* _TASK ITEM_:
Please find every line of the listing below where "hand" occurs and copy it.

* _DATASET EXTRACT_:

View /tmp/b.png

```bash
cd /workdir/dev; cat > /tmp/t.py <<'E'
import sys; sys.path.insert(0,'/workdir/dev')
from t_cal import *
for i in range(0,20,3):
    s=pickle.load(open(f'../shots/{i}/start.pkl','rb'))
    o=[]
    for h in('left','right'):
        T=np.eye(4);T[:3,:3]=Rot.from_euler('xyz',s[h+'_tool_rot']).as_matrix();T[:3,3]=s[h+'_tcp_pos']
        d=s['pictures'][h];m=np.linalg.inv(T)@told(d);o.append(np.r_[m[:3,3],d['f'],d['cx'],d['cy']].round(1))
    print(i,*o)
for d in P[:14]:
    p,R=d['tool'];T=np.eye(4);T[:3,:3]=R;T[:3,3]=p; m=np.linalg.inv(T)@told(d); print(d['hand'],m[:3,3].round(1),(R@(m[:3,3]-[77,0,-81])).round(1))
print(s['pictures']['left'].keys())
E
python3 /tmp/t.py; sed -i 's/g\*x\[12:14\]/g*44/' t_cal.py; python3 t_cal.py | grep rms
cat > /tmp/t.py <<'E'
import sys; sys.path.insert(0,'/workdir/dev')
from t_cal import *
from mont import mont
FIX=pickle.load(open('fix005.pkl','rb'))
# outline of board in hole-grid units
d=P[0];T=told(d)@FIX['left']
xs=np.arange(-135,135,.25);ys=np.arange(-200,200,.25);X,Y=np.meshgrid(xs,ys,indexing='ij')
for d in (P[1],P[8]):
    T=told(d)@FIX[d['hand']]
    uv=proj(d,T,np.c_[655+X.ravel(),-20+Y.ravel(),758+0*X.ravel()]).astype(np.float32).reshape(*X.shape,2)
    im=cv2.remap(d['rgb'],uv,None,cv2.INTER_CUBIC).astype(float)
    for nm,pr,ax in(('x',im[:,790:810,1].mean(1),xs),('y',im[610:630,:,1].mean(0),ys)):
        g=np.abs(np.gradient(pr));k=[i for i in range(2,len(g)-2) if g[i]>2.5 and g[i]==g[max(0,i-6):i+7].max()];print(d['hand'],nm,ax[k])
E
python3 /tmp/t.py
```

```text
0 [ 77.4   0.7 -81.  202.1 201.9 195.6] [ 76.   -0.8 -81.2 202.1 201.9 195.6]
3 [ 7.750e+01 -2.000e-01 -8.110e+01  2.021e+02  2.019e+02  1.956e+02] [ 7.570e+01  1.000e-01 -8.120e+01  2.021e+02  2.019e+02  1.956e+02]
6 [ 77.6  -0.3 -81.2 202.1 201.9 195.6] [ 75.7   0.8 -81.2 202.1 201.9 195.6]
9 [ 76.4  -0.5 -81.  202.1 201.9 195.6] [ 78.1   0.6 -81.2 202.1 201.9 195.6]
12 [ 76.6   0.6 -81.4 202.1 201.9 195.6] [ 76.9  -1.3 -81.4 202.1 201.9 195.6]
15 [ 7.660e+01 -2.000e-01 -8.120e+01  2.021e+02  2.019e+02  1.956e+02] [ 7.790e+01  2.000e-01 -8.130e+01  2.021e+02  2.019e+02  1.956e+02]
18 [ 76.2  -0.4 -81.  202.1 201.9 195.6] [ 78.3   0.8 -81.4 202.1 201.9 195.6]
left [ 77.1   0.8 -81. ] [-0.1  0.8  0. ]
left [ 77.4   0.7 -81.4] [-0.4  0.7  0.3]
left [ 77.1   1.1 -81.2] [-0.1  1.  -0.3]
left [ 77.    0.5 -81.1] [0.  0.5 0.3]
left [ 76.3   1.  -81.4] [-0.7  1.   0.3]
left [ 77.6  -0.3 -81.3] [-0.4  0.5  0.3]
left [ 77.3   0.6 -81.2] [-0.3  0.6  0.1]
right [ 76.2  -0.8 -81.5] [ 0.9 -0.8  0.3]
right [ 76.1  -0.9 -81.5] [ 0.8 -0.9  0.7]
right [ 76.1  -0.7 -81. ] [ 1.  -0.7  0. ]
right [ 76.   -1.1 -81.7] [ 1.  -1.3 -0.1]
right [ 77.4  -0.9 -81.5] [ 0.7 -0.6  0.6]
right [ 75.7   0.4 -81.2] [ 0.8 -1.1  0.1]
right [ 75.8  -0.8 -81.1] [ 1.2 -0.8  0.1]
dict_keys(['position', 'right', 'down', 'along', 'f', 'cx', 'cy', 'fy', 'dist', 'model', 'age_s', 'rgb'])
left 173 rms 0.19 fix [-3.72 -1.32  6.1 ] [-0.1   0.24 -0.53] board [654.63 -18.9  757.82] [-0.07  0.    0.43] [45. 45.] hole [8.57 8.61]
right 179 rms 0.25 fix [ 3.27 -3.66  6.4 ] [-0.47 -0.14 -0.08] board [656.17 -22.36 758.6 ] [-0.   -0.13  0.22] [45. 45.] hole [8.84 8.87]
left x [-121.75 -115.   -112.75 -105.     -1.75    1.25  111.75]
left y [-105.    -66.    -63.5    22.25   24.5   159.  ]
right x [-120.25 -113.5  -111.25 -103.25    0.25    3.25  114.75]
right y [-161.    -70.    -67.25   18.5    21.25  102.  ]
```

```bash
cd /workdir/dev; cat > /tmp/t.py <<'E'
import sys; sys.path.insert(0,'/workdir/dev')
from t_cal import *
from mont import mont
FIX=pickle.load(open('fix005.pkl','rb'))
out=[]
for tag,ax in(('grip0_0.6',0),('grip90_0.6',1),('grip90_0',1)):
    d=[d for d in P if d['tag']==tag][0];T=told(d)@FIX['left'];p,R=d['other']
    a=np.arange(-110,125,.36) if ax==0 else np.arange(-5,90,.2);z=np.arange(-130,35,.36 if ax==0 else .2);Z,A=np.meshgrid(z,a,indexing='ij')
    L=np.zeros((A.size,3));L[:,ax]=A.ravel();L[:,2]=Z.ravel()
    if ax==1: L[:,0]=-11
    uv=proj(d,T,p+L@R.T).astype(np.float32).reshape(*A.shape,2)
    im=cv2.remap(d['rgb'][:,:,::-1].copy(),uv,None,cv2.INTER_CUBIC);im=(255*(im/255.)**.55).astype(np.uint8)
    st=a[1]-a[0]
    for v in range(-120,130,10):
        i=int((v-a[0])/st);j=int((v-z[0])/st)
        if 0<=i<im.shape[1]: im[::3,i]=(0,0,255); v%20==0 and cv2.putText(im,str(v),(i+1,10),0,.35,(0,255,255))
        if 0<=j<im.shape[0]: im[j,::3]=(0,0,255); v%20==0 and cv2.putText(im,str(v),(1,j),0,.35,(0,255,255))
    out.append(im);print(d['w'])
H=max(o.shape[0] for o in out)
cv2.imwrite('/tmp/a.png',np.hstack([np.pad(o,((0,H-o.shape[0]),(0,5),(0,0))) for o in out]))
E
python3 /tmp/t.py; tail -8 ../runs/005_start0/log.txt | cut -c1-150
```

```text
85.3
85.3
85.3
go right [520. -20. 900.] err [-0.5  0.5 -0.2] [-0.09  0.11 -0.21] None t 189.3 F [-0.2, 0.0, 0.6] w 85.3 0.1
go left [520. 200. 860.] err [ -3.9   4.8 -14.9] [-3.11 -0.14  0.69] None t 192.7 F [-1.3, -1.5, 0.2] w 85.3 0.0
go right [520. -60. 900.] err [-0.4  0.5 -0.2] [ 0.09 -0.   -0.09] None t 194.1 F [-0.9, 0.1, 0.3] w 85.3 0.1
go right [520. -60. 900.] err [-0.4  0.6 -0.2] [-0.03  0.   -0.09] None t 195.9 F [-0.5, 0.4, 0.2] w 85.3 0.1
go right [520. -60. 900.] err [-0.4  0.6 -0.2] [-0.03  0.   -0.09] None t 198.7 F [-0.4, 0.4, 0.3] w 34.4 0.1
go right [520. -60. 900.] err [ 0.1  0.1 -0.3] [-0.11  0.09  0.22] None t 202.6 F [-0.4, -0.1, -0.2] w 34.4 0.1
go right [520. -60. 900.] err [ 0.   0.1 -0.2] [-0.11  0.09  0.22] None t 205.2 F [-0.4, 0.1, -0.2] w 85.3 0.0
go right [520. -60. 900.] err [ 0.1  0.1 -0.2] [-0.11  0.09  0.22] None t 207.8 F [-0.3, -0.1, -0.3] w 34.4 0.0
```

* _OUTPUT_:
    p,R=d['tool'];T=np.eye(4);T[:3,:3]=R;T[:3,3]=p; m=np.linalg.inv(T)@told(d); print(d['hand'],m[:3,3].round(1),(R@(m[:3,3]-[77,0,-81])).round(1))
    T=told(d)@FIX[d['hand']]
        g=np.abs(np.gradient(pr));k=[i for i in range(2,len(g)-2) if g[i]>2.5 and g[i]==g[max(0,i-6):i+7].max()];print(d['hand'],nm,ax[k])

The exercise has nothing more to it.